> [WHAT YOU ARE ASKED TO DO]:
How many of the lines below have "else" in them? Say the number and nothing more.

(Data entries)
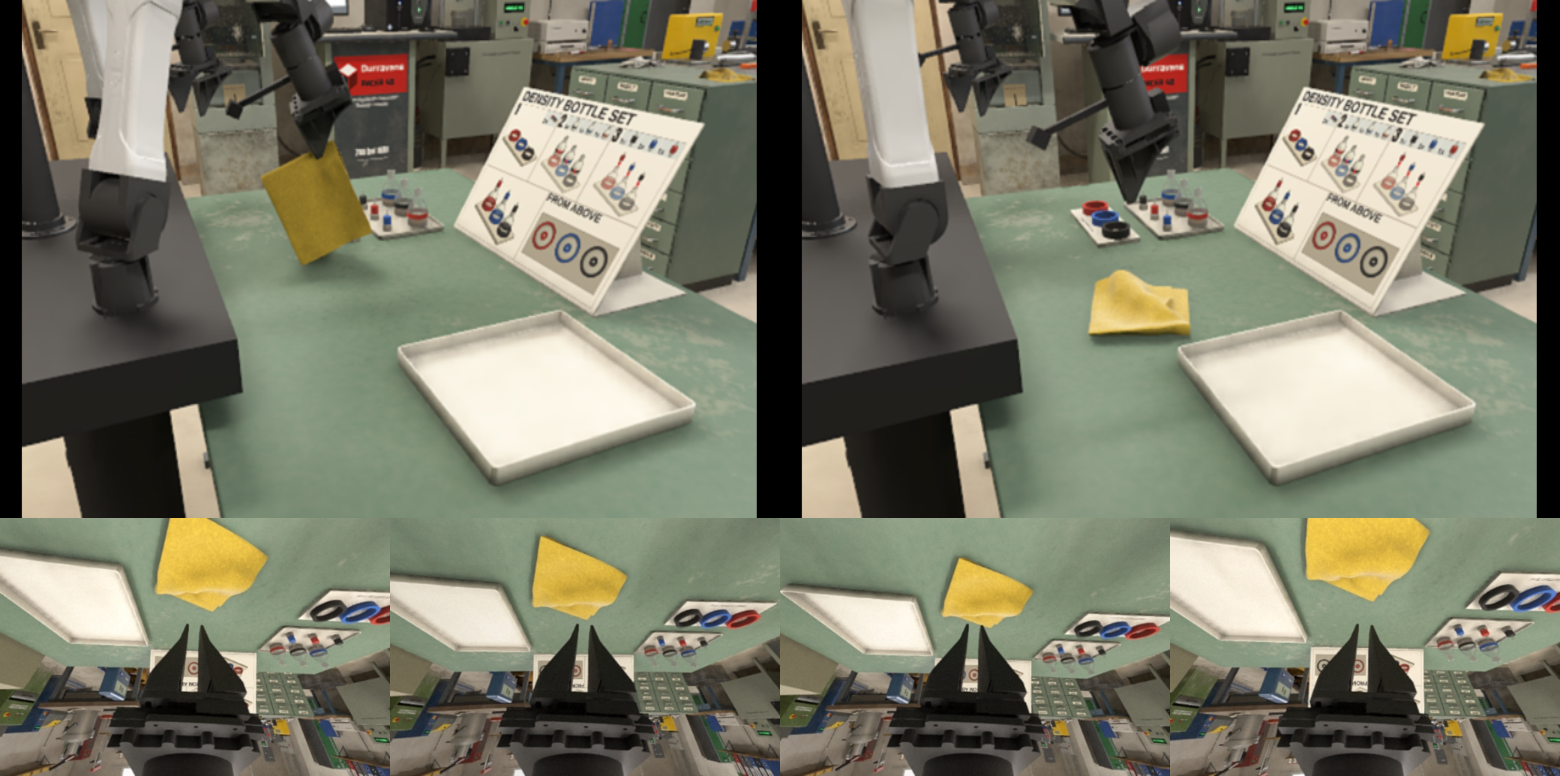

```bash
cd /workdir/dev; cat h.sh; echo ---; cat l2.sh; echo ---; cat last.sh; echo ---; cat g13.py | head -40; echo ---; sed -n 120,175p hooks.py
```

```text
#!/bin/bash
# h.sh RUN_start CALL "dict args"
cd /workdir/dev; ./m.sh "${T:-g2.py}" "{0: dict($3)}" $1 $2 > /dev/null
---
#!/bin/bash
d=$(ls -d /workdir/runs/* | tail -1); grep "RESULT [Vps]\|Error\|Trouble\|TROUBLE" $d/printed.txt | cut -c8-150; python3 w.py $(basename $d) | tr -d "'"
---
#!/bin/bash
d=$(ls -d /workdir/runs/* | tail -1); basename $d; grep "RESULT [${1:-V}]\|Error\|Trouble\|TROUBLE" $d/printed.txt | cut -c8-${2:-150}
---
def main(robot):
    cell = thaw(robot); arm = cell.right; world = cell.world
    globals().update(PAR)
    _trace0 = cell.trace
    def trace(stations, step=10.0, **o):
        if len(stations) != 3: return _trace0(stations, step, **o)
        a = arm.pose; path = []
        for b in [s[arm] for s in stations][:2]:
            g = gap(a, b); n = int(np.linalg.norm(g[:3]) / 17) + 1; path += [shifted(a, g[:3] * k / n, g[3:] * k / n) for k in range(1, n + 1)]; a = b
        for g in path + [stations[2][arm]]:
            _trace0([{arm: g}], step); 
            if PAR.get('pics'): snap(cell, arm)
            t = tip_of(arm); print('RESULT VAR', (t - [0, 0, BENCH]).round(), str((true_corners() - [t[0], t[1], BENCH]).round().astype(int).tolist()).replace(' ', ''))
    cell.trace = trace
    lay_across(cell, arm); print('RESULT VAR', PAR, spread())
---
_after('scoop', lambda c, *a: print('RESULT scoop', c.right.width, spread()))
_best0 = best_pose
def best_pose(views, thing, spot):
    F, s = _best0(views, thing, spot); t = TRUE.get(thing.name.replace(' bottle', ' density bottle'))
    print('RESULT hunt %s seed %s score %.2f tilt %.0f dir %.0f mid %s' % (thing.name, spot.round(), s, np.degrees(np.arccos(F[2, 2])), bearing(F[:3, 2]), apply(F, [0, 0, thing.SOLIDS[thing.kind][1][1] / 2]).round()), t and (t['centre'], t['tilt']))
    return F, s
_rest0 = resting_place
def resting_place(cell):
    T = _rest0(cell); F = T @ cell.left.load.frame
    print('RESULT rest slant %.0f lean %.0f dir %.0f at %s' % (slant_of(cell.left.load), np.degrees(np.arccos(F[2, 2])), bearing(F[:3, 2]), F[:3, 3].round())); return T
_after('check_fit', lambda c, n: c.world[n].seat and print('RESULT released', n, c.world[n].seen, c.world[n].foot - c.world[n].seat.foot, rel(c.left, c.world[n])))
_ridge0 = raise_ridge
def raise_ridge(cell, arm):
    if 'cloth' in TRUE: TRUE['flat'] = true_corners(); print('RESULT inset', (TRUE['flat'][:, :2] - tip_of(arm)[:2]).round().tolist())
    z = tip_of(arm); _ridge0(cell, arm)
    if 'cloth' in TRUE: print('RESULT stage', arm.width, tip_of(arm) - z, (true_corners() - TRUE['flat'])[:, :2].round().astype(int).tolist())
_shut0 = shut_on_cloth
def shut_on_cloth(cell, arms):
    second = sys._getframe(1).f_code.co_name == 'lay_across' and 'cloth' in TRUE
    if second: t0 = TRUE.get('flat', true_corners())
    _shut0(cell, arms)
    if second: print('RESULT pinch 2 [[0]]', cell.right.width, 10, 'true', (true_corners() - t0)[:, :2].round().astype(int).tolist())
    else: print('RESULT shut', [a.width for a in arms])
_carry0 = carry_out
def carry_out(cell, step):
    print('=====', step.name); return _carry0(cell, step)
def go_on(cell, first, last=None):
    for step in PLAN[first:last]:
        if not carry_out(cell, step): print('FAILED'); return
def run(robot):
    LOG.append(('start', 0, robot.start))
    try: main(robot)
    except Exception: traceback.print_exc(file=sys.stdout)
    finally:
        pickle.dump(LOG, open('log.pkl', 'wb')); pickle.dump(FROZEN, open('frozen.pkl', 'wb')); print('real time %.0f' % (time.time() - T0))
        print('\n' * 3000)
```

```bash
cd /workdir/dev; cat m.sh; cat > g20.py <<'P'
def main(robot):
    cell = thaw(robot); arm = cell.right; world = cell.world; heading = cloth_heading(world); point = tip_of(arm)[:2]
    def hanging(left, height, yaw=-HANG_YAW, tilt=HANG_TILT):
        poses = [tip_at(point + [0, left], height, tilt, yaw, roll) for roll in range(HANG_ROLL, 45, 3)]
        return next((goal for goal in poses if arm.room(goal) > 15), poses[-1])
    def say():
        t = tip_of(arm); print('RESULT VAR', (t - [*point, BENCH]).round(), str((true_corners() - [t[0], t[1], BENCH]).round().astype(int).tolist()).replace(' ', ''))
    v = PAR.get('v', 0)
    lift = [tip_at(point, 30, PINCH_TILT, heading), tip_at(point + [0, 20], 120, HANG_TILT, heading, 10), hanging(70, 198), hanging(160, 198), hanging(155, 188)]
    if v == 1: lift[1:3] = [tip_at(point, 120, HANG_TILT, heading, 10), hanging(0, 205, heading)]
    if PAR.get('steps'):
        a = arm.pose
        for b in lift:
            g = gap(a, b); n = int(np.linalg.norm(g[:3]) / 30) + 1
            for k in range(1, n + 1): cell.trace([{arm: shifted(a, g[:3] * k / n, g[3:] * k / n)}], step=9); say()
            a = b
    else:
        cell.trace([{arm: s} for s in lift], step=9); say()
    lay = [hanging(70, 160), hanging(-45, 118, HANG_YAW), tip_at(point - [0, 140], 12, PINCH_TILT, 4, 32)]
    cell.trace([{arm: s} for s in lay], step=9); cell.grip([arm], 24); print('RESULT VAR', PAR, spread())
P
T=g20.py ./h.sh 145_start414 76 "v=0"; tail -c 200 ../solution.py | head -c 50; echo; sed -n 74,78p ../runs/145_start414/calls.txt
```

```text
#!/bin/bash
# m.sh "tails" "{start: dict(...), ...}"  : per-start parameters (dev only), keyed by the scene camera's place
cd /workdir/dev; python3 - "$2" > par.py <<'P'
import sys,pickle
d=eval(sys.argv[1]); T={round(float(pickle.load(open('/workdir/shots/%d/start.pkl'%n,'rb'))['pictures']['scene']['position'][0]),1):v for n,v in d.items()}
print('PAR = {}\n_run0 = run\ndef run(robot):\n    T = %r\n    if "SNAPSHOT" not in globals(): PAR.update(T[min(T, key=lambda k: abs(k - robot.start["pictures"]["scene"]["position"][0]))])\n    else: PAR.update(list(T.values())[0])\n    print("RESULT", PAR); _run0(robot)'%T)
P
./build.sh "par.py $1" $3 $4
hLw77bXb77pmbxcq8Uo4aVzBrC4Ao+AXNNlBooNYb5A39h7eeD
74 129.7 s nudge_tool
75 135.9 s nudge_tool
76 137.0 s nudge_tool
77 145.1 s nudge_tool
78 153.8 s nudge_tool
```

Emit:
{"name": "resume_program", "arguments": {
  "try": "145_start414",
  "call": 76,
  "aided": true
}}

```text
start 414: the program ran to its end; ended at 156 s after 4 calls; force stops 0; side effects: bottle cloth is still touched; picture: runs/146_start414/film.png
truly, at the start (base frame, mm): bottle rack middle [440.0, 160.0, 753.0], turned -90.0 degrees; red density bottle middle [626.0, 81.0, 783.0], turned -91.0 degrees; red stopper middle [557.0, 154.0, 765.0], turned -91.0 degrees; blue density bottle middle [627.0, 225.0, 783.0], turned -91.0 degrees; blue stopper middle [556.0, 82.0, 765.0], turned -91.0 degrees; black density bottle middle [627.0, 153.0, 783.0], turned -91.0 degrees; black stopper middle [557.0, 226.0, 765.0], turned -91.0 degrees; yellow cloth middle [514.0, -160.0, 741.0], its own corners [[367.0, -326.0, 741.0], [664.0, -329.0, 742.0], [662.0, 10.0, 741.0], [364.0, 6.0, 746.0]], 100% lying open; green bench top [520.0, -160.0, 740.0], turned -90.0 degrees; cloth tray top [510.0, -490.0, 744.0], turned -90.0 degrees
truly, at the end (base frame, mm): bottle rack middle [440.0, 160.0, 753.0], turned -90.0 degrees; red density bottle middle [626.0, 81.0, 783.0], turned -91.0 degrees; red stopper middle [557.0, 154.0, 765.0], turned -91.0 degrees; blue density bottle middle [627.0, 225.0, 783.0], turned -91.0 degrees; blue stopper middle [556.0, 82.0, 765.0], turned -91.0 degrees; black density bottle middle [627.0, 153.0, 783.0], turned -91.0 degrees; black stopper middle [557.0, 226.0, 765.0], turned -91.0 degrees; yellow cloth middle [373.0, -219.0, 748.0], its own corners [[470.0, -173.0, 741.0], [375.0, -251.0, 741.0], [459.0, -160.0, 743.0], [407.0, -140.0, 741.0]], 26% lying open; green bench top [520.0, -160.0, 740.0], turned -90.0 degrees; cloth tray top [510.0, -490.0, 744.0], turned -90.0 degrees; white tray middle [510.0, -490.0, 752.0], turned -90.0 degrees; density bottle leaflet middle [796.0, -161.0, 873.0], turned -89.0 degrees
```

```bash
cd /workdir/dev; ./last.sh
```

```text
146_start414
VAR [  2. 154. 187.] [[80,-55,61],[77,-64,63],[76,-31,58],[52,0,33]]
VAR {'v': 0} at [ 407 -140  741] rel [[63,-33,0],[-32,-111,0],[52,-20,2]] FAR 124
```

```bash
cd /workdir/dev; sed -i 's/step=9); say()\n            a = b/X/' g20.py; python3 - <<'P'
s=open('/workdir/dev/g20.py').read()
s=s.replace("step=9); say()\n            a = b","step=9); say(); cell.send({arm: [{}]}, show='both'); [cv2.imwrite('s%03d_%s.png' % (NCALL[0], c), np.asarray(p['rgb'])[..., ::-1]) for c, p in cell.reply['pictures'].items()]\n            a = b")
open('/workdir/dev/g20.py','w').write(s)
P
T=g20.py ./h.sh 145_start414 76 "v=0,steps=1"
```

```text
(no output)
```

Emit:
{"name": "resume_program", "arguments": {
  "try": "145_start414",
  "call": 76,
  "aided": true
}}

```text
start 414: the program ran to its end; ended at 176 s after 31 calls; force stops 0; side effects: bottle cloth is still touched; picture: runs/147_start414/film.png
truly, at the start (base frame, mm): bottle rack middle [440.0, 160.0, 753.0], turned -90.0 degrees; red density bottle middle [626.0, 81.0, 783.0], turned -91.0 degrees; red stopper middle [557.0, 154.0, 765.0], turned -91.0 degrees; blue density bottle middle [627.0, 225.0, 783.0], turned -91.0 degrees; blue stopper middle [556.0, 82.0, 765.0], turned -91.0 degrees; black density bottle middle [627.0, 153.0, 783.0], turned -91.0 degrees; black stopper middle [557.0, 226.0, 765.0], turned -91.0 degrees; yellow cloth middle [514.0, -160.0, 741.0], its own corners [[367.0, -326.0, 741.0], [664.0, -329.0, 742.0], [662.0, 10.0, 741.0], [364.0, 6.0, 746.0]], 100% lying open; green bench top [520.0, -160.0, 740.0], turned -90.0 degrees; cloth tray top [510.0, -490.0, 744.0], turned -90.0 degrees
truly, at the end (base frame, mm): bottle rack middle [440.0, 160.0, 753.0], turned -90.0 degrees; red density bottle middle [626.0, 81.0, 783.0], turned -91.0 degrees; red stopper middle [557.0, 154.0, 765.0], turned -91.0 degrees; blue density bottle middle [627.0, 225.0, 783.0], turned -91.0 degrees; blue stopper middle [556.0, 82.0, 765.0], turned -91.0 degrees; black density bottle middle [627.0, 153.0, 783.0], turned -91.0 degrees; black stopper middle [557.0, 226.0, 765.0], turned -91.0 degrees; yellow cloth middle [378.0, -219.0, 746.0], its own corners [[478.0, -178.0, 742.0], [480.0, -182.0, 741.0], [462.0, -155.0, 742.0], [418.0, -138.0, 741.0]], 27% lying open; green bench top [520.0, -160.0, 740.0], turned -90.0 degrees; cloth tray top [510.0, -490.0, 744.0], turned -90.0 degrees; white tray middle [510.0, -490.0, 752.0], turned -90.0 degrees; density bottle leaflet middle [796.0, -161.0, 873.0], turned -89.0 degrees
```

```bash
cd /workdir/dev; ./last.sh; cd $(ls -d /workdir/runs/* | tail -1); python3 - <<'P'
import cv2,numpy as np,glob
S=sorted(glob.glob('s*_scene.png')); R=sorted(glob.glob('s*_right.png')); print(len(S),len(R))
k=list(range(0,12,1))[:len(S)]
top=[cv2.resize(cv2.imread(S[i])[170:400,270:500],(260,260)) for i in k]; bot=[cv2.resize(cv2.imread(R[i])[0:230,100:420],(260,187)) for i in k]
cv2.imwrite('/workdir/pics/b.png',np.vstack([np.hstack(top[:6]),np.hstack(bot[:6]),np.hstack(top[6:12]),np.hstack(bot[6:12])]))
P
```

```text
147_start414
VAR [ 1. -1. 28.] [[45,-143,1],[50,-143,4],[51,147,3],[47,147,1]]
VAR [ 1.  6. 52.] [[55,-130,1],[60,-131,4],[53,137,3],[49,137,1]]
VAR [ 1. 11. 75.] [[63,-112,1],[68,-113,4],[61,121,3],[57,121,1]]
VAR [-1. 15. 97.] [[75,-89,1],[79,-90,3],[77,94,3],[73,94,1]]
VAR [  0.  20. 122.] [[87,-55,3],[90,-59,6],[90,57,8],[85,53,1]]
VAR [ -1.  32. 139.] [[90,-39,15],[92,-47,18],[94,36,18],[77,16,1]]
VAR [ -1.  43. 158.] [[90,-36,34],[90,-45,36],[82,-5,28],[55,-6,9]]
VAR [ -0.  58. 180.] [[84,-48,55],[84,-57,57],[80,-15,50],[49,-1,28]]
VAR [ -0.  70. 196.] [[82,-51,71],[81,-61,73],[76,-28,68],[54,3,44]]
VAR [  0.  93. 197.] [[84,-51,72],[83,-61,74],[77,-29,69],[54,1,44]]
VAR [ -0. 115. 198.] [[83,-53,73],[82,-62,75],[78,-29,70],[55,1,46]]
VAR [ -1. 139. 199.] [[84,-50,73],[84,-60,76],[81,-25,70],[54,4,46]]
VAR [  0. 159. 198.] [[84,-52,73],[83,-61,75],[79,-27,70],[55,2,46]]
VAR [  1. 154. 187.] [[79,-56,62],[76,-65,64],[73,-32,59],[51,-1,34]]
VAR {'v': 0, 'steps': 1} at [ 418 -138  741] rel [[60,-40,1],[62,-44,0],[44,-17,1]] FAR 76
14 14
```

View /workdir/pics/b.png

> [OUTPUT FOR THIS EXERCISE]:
3